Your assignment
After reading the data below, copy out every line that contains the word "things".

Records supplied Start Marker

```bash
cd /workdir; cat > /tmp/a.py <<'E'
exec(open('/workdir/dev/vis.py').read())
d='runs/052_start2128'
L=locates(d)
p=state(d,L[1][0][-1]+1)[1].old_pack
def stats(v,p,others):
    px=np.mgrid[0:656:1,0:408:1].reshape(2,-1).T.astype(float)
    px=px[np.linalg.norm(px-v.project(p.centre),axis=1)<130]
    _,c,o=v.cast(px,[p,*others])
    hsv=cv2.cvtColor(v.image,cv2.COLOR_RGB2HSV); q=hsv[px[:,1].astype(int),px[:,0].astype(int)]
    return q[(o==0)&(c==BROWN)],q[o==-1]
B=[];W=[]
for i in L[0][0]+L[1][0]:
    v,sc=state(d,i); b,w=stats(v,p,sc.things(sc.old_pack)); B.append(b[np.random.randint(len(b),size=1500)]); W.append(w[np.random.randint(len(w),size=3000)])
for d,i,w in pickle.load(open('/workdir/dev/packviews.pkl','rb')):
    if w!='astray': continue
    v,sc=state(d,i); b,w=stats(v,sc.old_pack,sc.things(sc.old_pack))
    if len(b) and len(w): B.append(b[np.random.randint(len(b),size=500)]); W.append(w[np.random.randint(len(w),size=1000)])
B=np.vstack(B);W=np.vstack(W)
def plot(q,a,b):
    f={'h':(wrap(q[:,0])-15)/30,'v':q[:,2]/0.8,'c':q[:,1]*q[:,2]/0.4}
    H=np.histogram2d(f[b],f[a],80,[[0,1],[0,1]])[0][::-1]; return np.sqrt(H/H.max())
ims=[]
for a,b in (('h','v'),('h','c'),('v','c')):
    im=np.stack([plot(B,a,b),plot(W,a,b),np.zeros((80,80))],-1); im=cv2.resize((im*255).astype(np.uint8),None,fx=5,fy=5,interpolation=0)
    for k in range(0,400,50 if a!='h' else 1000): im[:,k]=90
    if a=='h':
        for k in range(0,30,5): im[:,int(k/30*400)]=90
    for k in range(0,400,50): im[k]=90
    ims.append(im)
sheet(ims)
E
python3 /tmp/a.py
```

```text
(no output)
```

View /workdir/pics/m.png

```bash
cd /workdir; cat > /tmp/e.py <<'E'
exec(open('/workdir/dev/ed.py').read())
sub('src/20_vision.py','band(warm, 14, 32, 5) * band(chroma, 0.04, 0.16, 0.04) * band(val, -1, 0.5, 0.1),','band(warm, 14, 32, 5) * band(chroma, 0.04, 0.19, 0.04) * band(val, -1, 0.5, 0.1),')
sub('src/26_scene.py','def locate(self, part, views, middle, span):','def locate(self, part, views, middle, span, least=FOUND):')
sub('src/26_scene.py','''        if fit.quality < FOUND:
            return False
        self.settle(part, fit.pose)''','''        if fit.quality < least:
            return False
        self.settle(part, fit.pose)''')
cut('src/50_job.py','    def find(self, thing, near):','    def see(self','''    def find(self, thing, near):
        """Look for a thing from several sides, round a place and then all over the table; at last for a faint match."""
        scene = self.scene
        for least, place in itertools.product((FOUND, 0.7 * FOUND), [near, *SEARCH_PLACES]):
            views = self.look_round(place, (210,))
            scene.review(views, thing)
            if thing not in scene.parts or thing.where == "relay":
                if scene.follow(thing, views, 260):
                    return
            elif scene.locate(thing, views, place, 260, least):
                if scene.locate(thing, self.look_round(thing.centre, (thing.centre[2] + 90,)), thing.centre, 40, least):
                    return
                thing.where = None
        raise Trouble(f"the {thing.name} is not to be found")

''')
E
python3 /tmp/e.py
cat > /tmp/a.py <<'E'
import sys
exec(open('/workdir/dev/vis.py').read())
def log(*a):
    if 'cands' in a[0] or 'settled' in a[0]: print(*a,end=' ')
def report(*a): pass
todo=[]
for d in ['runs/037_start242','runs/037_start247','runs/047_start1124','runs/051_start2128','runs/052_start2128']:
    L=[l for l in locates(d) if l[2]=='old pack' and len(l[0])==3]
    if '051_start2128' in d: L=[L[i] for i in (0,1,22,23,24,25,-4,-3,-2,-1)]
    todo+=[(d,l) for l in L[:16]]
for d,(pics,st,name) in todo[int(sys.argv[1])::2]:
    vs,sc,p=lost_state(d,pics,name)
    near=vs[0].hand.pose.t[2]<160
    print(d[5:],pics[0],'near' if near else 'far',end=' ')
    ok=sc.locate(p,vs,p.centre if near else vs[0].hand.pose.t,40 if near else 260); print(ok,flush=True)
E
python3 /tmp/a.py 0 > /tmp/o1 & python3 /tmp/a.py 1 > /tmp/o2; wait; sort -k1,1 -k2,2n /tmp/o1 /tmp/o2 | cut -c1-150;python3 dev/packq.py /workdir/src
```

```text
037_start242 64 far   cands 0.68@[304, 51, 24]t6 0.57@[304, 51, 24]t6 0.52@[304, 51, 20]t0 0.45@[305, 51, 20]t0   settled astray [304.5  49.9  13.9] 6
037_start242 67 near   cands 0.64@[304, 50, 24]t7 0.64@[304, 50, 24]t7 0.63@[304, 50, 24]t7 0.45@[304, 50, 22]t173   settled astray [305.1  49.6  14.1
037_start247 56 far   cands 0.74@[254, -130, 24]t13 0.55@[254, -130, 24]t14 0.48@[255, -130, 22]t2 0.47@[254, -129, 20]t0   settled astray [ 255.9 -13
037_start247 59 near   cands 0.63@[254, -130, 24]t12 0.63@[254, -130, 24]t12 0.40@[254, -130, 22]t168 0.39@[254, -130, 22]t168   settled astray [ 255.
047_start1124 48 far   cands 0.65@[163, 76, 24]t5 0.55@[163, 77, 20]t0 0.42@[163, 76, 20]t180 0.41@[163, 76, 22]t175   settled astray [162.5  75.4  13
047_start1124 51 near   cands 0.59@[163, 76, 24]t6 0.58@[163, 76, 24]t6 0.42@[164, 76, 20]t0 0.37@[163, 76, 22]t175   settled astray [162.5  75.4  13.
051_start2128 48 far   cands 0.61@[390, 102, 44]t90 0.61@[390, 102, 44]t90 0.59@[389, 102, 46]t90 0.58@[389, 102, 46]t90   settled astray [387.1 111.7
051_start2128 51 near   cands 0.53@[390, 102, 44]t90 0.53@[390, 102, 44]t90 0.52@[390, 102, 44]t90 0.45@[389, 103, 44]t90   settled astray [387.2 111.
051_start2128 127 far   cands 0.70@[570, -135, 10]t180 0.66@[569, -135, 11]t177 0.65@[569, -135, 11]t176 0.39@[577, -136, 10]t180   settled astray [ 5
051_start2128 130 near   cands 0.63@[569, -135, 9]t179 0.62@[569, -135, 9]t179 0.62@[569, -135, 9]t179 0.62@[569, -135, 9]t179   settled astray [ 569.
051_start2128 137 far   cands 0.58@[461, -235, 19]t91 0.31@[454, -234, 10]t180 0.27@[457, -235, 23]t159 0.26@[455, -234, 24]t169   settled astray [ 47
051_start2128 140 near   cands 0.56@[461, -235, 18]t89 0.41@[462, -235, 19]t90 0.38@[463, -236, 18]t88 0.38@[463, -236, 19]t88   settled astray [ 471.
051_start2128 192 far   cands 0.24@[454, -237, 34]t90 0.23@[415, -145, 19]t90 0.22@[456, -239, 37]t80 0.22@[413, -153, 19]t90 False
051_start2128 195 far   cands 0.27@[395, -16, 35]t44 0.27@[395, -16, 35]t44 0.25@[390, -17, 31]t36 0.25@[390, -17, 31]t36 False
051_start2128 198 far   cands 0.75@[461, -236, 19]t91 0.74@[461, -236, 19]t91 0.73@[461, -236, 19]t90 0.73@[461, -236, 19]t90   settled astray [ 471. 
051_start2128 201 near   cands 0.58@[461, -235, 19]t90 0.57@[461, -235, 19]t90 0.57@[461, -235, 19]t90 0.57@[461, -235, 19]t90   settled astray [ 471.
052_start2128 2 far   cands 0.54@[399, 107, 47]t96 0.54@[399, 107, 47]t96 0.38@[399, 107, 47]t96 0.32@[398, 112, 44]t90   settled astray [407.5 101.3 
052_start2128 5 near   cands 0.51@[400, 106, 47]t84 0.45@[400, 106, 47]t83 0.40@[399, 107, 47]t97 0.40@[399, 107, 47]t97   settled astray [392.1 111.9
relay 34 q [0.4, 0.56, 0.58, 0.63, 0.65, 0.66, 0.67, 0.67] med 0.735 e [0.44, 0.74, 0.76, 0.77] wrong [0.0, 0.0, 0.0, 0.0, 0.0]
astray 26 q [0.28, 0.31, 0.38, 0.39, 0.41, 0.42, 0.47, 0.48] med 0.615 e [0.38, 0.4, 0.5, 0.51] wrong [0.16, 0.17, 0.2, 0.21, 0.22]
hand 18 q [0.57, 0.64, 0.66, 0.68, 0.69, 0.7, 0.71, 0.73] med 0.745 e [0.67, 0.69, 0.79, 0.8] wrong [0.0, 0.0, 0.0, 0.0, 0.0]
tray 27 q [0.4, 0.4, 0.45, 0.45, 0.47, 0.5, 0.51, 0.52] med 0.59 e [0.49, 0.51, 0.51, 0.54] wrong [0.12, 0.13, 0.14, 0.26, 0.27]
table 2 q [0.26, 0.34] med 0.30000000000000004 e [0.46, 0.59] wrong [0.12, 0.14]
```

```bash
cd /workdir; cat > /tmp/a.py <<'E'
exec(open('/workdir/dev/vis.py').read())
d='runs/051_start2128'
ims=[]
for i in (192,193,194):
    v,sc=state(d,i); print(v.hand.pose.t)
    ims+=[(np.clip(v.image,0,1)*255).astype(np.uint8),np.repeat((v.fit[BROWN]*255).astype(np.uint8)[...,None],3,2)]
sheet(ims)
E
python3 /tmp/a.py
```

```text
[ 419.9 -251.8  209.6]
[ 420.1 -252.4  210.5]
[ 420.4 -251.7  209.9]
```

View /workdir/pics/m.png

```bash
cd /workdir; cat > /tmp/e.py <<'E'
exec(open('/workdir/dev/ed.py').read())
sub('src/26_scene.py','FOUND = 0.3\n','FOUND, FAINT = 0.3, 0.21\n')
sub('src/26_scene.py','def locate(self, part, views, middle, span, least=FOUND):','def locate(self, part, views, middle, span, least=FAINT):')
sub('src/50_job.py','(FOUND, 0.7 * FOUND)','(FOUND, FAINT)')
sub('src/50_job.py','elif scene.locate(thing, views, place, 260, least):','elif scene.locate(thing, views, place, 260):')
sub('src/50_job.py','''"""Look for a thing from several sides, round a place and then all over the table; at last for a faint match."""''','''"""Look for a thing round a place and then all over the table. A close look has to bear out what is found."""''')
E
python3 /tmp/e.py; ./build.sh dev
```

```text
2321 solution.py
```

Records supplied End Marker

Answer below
    v,sc=state(d,i); b,w=stats(v,p,sc.things(sc.old_pack)); B.append(b[np.random.randint(len(b),size=1500)]); W.append(w[np.random.randint(len(w),size=3000)])
    v,sc=state(d,i); b,w=stats(v,sc.old_pack,sc.things(sc.old_pack))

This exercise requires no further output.